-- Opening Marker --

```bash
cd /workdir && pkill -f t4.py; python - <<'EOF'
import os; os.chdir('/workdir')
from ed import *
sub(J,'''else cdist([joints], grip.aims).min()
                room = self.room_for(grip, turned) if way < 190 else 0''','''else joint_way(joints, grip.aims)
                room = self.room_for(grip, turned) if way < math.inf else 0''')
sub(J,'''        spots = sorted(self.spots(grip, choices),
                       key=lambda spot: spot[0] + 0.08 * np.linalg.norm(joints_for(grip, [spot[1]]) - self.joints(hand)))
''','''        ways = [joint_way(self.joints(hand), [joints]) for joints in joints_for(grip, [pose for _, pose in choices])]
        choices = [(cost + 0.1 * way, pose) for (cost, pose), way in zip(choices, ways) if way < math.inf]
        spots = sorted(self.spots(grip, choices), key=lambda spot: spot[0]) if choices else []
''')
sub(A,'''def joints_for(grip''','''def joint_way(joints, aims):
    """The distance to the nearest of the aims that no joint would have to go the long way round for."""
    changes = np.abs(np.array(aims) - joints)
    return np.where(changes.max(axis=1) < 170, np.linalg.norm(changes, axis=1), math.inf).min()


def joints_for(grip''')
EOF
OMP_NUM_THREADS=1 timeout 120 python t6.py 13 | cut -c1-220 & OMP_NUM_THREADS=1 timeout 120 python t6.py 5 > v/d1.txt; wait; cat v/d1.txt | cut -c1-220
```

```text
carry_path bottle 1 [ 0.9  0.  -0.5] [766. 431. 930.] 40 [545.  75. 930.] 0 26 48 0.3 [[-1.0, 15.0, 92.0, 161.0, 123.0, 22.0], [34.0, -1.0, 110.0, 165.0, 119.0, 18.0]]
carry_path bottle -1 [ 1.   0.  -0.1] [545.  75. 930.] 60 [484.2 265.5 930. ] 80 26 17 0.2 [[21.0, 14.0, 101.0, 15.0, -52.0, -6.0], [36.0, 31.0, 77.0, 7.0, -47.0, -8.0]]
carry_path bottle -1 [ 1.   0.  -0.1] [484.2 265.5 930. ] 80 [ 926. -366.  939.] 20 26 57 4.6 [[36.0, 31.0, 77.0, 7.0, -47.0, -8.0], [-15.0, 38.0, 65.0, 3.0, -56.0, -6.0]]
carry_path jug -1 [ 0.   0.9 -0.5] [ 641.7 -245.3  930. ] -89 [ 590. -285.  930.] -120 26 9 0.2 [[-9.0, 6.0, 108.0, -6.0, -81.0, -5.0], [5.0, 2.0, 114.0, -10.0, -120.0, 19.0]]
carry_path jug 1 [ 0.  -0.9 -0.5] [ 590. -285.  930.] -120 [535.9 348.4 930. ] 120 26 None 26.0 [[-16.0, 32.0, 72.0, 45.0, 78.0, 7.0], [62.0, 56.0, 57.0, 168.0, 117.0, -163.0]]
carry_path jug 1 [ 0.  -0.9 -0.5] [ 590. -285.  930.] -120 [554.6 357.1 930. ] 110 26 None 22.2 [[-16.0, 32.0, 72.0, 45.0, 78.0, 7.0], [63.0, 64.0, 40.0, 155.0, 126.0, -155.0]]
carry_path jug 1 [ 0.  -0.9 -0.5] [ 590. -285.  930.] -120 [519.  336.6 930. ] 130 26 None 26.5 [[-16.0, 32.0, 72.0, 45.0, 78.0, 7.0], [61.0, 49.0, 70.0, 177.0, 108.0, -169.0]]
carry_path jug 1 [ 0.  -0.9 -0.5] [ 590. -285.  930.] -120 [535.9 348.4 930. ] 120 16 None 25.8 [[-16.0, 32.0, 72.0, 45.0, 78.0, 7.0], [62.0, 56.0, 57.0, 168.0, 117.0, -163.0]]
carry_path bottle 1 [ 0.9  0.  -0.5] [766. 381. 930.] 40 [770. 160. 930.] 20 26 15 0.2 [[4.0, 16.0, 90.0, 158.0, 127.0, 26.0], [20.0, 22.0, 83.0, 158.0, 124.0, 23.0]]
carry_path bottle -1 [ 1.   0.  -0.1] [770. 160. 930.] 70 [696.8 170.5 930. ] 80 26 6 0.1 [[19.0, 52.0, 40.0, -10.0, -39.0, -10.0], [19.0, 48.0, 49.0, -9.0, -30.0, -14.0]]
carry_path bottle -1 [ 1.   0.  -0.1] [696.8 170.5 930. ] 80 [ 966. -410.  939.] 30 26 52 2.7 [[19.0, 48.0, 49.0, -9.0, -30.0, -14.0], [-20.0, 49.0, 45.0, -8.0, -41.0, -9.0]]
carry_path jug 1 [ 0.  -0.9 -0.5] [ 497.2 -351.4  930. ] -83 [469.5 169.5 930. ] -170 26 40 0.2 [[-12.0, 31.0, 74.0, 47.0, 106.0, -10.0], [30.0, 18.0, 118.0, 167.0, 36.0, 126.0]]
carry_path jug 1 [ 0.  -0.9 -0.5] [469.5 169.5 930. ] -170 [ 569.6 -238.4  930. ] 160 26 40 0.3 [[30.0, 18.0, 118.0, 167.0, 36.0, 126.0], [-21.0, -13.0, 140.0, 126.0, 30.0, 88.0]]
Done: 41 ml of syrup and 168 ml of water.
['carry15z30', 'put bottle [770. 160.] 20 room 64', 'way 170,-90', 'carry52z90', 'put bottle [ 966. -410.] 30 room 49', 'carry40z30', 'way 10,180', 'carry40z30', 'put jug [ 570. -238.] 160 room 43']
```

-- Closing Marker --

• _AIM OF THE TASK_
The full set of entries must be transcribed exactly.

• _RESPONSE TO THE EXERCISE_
```bash
cd /workdir && pkill -f t4.py; python - <<'EOF'
import os; os.chdir('/workdir')
from ed import *
sub(J,'''else cdist([joints], grip.aims).min()
                room = self.room_for(grip, turned) if way < 190 else 0''','''else joint_way(joints, grip.aims)
                room = self.room_for(grip, turned) if way < math.inf else 0''')
sub(J,'''        spots = sorted(self.spots(grip, choices),
                       key=lambda spot: spot[0] + 0.08 * np.linalg.norm(joints_for(grip, [spot[1]]) - self.joints(hand)))
''','''        ways = [joint_way(self.joints(hand), [joints]) for joints in joints_for(grip, [pose for _, pose in choices])]
        choices = [(cost + 0.1 * way, pose) for (cost, pose), way in zip(choices, ways) if way < math.inf]
        spots = sorted(self.spots(grip, choices), key=lambda spot: spot[0]) if choices else []
''')
sub(A,'''def joints_for(grip''','''def joint_way(joints, aims):
    """The distance to the nearest of the aims that no joint would have to go the long way round for."""
    changes = np.abs(np.array(aims) - joints)
    return np.where(changes.max(axis=1) < 170, np.linalg.norm(changes, axis=1), math.inf).min()


def joints_for(grip''')
EOF
OMP_NUM_THREADS=1 timeout 120 python t6.py 13 | cut -c1-220 & OMP_NUM_THREADS=1 timeout 120 python t6.py 5 > v/d1.txt; wait; cat v/d1.txt | cut -c1-220
```

```text
carry_path bottle 1 [ 0.9  0.  -0.5] [766. 431. 930.] 40 [545.  75. 930.] 0 26 48 0.3 [[-1.0, 15.0, 92.0, 161.0, 123.0, 22.0], [34.0, -1.0, 110.0, 165.0, 119.0, 18.0]]
carry_path bottle -1 [ 1.   0.  -0.1] [545.  75. 930.] 60 [484.2 265.5 930. ] 80 26 17 0.2 [[21.0, 14.0, 101.0, 15.0, -52.0, -6.0], [36.0, 31.0, 77.0, 7.0, -47.0, -8.0]]
carry_path bottle -1 [ 1.   0.  -0.1] [484.2 265.5 930. ] 80 [ 926. -366.  939.] 20 26 57 4.6 [[36.0, 31.0, 77.0, 7.0, -47.0, -8.0], [-15.0, 38.0, 65.0, 3.0, -56.0, -6.0]]
carry_path jug -1 [ 0.   0.9 -0.5] [ 641.7 -245.3  930. ] -89 [ 590. -285.  930.] -120 26 9 0.2 [[-9.0, 6.0, 108.0, -6.0, -81.0, -5.0], [5.0, 2.0, 114.0, -10.0, -120.0, 19.0]]
carry_path jug 1 [ 0.  -0.9 -0.5] [ 590. -285.  930.] -120 [535.9 348.4 930. ] 120 26 None 26.0 [[-16.0, 32.0, 72.0, 45.0, 78.0, 7.0], [62.0, 56.0, 57.0, 168.0, 117.0, -163.0]]
carry_path jug 1 [ 0.  -0.9 -0.5] [ 590. -285.  930.] -120 [554.6 357.1 930. ] 110 26 None 22.2 [[-16.0, 32.0, 72.0, 45.0, 78.0, 7.0], [63.0, 64.0, 40.0, 155.0, 126.0, -155.0]]
carry_path jug 1 [ 0.  -0.9 -0.5] [ 590. -285.  930.] -120 [519.  336.6 930. ] 130 26 None 26.5 [[-16.0, 32.0, 72.0, 45.0, 78.0, 7.0], [61.0, 49.0, 70.0, 177.0, 108.0, -169.0]]
carry_path jug 1 [ 0.  -0.9 -0.5] [ 590. -285.  930.] -120 [535.9 348.4 930. ] 120 16 None 25.8 [[-16.0, 32.0, 72.0, 45.0, 78.0, 7.0], [62.0, 56.0, 57.0, 168.0, 117.0, -163.0]]
carry_path bottle 1 [ 0.9  0.  -0.5] [766. 381. 930.] 40 [770. 160. 930.] 20 26 15 0.2 [[4.0, 16.0, 90.0, 158.0, 127.0, 26.0], [20.0, 22.0, 83.0, 158.0, 124.0, 23.0]]
carry_path bottle -1 [ 1.   0.  -0.1] [770. 160. 930.] 70 [696.8 170.5 930. ] 80 26 6 0.1 [[19.0, 52.0, 40.0, -10.0, -39.0, -10.0], [19.0, 48.0, 49.0, -9.0, -30.0, -14.0]]
carry_path bottle -1 [ 1.   0.  -0.1] [696.8 170.5 930. ] 80 [ 966. -410.  939.] 30 26 52 2.7 [[19.0, 48.0, 49.0, -9.0, -30.0, -14.0], [-20.0, 49.0, 45.0, -8.0, -41.0, -9.0]]
carry_path jug 1 [ 0.  -0.9 -0.5] [ 497.2 -351.4  930. ] -83 [469.5 169.5 930. ] -170 26 40 0.2 [[-12.0, 31.0, 74.0, 47.0, 106.0, -10.0], [30.0, 18.0, 118.0, 167.0, 36.0, 126.0]]
carry_path jug 1 [ 0.  -0.9 -0.5] [469.5 169.5 930. ] -170 [ 569.6 -238.4  930. ] 160 26 40 0.3 [[30.0, 18.0, 118.0, 167.0, 36.0, 126.0], [-21.0, -13.0, 140.0, 126.0, 30.0, 88.0]]
Done: 41 ml of syrup and 168 ml of water.
['carry15z30', 'put bottle [770. 160.] 20 room 64', 'way 170,-90', 'carry52z90', 'put bottle [ 966. -410.] 30 room 49', 'carry40z30', 'way 10,180', 'carry40z30', 'put jug [ 570. -238.] 160 room 43']
```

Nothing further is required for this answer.